Necessary Detachment



“Wow, I found a recipe book!  It has a woman’s name on it.  Her name is K….”
“NO NO NO NO!!!” I yell from across the field.  “DO. NOT. SAY. HER. NAME.”  I yell to my teammate.
As I look at the chaos around me, some recognizable, but most, not, I say to myself, I cannot know her name.  I will never be able to finish this assignment if I know her name.

“We had a small aircraft go down in the foothills.  There were no survivors.  NTSB and the Sheriff’s Office have been on scene, and some remains were recovered, but they’d like it if your dog teams could assist with recovering as much as possible from the site.”

Wow.  I was excited.  My first plane crash!  I never in a million years thought I’d ever get to work a plane crash!  I gathered my gear, my dog Thumper, and headed out the door to the scene, an hour’s drive away.  I felt my excitement grow as I got closer.  I imagined the scene, much like many movies I had seen, in my head. I thought; “This will be awesome!”

The pilot of the small aircraft had become disoriented in the fog and ended up upside down.  Thinking he was right side up, he powered up, trying to gain altitude.  Instead, he powered right into the ground.  He, his wife of several decades, and his dog were all killed on impact.

This day, this event, this view, was not awesome.

The scene was atrocious.  Parts of the small plane were everywhere.  The engine had traveled the furthest distance out, and other parts of the plane were all over the hillside, including in the trees.  The damage the fuel had done to the ground and trees was evident as well, covering the grass and the oak trees with a light red hue. 

We surveyed the gruesome scene. None of us, all a part of a volunteer search and rescue team, had ever seen anything like this before.  I wasn’t sure what I expected, but what I saw, and, subsequently, what I experienced, deeply affected me.

I got Thumper and set him out to searching.  A large, jovial mixed breed dog, Thumper was unique on our team. His only search discipline was cadaver work.  I assumed he would be right at home in this environment and we’d make swift work of what was hastily turning into a very nasty job.   Normally a very enthusiastic searcher, his quick, happy movements changed rapidly.  Within a few short minutes, he gave me a tentative alert.  When I asked him to show me, to pinpoint the source, he just turned around, facing the scene and looked at it and then at me.  I got the message loud and clear.

The scent of death was everywhere.

This was going to take longer than I thought.

I had to work this scene unlike any other.  There was so much for him to find, all I could do was watch Thumper work and when he’d dip his head, turn and look at me, I’d check the spot he sniffed.  Sometimes, I could retrieve what he found, other times, another searcher had to because Thumper was moving too far away.

For a long while, there were no recognizable parts. Thumper’s head would dip, and I’d pick up a fragment of bone, or a piece of flesh, its origin unknowable to my eye.  There were pieces of flesh hanging from trees, as well as scattered all over the ground. We found definite skull fragments and surrounding brain matter.    Sometimes, I would intently stare at the slightly larger bone fragments, trying to see if I could decide what they were. 

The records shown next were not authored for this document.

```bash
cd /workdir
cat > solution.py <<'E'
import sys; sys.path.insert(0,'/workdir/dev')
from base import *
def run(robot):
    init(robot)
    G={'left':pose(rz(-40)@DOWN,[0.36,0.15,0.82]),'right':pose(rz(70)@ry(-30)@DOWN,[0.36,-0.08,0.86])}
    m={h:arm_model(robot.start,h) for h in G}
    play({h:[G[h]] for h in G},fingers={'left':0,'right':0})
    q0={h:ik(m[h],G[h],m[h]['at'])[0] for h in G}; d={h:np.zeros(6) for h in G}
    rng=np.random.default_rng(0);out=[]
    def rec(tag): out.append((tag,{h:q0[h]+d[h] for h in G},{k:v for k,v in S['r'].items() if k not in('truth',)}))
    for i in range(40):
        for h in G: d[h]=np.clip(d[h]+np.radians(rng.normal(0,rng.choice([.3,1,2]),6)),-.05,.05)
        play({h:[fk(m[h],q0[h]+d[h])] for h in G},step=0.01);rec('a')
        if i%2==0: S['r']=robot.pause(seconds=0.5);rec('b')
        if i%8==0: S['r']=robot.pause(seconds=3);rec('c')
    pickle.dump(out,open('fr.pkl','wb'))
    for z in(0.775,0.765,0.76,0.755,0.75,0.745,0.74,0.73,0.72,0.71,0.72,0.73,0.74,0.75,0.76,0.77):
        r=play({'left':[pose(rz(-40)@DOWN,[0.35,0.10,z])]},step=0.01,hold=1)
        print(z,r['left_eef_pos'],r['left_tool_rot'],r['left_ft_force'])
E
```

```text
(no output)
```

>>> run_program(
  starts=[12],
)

All the while, in the back of my mind, I knew I was picking up minuscule parts of two humans, but there was no human form so I could keep on going.

“Wow, I found a recipe book!  It has a woman’s name on it.  Her name is K---“

I am hearing this from behind me as I look at the latest thing my dog, along with a teammate's dog, has found.

I am screaming NO! NO! NO! NO! because we are looking at the first piece of flesh that has form.  That is instantly recognizable.  That makes the dozens upon dozens of the little pieces I have been picking up into a human being.

It is an older woman’s hand, up to just beyond the wrist.  It is her left hand.  On her ring finger is a beautiful gold ring with a gorgeous ruby in it, surrounded by diamonds.  A wedding ring.

In the back of my mind, I have known, from the start of the day that we were there to recover as much of this man and woman in this plane crash.  I have known all along that this was a married couple.  I have known that this couple had a family and that this family is grieving and this family deserves answers and to have their loved ones back for proper burial.

In order for me to pick up this hand, the woman’s hand with a wedding ring on the ring finger, I cannot know her name.  I cannot have a human attached to this hand.

For if I know her name, as I pick up her hand and place in the bag I am carrying, the bag that I have been slowly filling with other parts that used to be she and her husband… that hand suddenly has a face.  That face becomes a person.  That person becomes someone’s now deceased family member.  And I am here seeing her in a way no one should ever have to see her.

I cannot know her name or I will not be able to complete my assignment.  The ear, the foot, the eye, will no longer be able to be discovered by me, or picked up by me.